How Is This Legislation Structured?
This Order is structured in a very concise format, consistent with many bespoke exemption instruments. It contains:
- Enacting Formula: sets out the statutory authority under section 13(12) of the Income Tax Act and confirms that the Minister for Finance makes the Order.
- Section 1 (Citation): provides the short title.
- Section 2 (Exemption): grants the exemption and defines its scope and conditions.
There are no additional parts, schedules, or detailed definitions in the extract. The absence of further provisions means that most interpretive work will focus on the meaning of “foreign dividends,” “received in Singapore,” “approved investments,” and the incorporation of the approval letter’s conditions.
Who Does This Legislation Apply To?
The Order applies to SembSita Pacific Pte Ltd only. Because the exemption is granted to a named company, it does not automatically extend to other companies, even if they are in the same corporate group or receive similar foreign dividends.

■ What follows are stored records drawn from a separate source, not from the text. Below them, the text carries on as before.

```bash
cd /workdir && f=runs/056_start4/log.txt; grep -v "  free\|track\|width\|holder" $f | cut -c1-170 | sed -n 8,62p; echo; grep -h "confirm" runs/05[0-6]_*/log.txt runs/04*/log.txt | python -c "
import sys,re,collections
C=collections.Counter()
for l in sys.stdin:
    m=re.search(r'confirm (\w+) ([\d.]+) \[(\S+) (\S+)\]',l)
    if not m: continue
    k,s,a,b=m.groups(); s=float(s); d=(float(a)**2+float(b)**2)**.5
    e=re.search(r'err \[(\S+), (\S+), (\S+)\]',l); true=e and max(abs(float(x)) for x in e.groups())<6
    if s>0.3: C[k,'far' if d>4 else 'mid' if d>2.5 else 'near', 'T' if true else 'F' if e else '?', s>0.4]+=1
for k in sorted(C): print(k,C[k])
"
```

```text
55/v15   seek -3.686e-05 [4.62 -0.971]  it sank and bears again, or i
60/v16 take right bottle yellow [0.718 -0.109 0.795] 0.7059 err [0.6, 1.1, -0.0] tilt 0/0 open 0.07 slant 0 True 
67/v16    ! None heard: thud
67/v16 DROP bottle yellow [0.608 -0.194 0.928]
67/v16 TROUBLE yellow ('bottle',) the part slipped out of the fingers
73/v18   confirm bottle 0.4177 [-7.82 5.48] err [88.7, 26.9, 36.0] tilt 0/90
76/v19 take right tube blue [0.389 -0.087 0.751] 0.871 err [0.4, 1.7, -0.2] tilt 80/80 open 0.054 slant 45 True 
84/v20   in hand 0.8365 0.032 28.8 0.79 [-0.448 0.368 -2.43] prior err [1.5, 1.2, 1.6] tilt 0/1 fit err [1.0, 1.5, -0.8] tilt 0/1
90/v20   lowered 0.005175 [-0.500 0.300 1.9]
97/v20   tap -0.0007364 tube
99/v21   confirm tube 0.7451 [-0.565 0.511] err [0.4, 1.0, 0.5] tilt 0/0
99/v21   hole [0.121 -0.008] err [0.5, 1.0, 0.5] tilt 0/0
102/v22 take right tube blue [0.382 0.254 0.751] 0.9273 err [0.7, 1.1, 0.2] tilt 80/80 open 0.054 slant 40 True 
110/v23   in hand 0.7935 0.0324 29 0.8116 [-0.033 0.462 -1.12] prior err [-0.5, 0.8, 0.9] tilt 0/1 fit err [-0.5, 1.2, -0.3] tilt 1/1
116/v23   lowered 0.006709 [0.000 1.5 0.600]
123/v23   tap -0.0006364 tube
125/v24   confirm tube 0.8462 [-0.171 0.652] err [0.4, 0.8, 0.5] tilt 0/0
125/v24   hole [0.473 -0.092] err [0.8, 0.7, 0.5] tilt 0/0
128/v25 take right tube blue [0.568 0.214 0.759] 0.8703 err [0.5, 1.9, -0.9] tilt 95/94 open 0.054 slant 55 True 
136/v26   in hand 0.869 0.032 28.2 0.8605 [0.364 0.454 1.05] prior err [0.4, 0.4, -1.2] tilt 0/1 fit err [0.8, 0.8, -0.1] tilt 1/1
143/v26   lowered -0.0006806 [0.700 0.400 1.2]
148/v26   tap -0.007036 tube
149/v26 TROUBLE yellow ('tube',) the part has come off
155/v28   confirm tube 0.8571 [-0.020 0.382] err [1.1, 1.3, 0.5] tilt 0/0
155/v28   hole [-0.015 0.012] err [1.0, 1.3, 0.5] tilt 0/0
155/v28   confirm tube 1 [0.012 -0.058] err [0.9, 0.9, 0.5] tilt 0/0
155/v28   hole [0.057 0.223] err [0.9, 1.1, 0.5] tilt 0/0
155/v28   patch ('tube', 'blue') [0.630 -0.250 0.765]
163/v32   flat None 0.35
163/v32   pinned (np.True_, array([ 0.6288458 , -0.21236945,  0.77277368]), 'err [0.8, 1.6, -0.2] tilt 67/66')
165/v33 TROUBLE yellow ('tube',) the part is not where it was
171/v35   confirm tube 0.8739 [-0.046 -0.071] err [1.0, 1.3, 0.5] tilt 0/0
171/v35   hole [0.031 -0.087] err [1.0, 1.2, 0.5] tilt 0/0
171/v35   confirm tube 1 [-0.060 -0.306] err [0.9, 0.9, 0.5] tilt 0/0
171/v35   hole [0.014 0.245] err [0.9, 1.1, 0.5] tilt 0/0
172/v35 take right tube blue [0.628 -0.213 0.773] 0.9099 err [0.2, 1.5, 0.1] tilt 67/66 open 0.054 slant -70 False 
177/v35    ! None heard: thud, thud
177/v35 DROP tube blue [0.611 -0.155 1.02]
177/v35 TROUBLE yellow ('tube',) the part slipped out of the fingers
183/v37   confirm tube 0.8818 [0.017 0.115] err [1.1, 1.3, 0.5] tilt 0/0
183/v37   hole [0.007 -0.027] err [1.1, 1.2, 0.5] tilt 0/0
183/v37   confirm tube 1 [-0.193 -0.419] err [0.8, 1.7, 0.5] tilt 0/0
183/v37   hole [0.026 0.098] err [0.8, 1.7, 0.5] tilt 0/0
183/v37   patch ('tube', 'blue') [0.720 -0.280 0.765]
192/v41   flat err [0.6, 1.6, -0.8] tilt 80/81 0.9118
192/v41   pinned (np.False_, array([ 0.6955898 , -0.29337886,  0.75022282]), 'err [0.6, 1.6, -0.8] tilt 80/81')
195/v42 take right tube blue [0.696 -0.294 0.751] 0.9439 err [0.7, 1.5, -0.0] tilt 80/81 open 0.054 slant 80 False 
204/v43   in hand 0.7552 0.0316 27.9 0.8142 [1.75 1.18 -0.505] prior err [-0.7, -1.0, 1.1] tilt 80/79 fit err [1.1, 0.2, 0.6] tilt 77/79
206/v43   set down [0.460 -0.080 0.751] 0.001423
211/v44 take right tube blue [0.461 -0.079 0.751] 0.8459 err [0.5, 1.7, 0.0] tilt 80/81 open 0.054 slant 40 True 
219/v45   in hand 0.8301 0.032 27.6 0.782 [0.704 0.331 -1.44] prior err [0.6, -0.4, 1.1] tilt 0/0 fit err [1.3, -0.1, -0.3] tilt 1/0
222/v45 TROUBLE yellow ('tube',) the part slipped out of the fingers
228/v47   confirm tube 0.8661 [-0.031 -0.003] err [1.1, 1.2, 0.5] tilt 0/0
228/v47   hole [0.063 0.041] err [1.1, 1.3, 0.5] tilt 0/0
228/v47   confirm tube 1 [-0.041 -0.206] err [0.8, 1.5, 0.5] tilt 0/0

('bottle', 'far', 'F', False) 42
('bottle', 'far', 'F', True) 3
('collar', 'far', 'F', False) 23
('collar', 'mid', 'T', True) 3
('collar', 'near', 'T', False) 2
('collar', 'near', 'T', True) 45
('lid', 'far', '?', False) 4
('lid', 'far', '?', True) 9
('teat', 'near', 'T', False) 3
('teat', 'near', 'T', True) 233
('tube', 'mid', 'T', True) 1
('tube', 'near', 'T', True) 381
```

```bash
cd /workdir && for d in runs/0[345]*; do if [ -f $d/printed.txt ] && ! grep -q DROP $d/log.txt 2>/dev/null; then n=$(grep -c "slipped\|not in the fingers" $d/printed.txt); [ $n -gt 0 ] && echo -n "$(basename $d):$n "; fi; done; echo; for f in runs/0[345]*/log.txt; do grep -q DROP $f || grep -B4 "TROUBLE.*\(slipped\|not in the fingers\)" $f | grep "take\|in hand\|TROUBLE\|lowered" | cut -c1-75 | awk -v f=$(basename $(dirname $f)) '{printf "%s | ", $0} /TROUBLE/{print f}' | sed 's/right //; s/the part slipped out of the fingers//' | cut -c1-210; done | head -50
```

In addition, the exemption applies only to foreign dividends that meet the qualification criteria: dividends received in Singapore that are attributable to approved investments in a country outside Singapore. Therefore, even for the named company, the exemption is income-specific and transaction-specific. If dividends are paid from an investment that is not “approved” under the relevant approval framework, the exemption may not apply.
Practitioners should also consider that the exemption is “subject to” conditions in the approval letter. Accordingly, the practical scope of who benefits depends on compliance with those conditions. If conditions are not met, the exemption may be unavailable or may require rectification or further engagement with the tax authority.
Why Is This Legislation Important?
This Order is important because it demonstrates how Singapore’s Income Tax Act can be used to grant bespoke exemptions for foreign-sourced income. For tax advisers and in-house counsel, such instruments can materially affect effective tax rates, withholding tax planning, and the treatment of dividend income in Singapore.
From a compliance and risk perspective, the conditional incorporation of a separate letter of approval is a key feature. In practice, the approval letter may contain detailed obligations and conditions that are not visible in the Order text itself. Lawyers advising the beneficiary should therefore obtain, review, and maintain the approval letter and any subsequent amendments or related correspondence. During tax audits or disputes, the approval letter is likely to be the primary document establishing the exemption’s boundaries.
Additionally, because the Order is current “as at 27 Mar 2026” (per metadata), practitioners should not assume that the exemption has expired merely because it was made in 2005. However, the continued availability of the exemption will still depend on whether the underlying approval remains valid and whether the conditions continue to be satisfied. Where investments are restructured, sold, or otherwise changed, counsel should assess whether such changes breach conditions or affect whether the dividends remain linked to “approved investments.”
Finally, this Order is a useful reference point for understanding the mechanics of section 13(12) exemptions under the Income Tax Act. Even though the instrument is narrow, it provides insight into how the Minister for Finance exercises discretion and how legal drafting can incorporate external documents (the approval letter) to define the operative conditions.
Related Legislation
- Income Tax Act (Chapter 134) — in particular, section 13(12) (authorising provision for exemptions)
- Income Tax Act timeline / legislation updates — for locating the correct version and any amendments affecting section 13(12)
Source Documents
This article provides an overview of the Income Tax (Exemption of Foreign Income) (No. 11) Order 2005 for legal research and educational purposes. It does not constitute legal advice. Readers should consult the official text for authoritative provisions.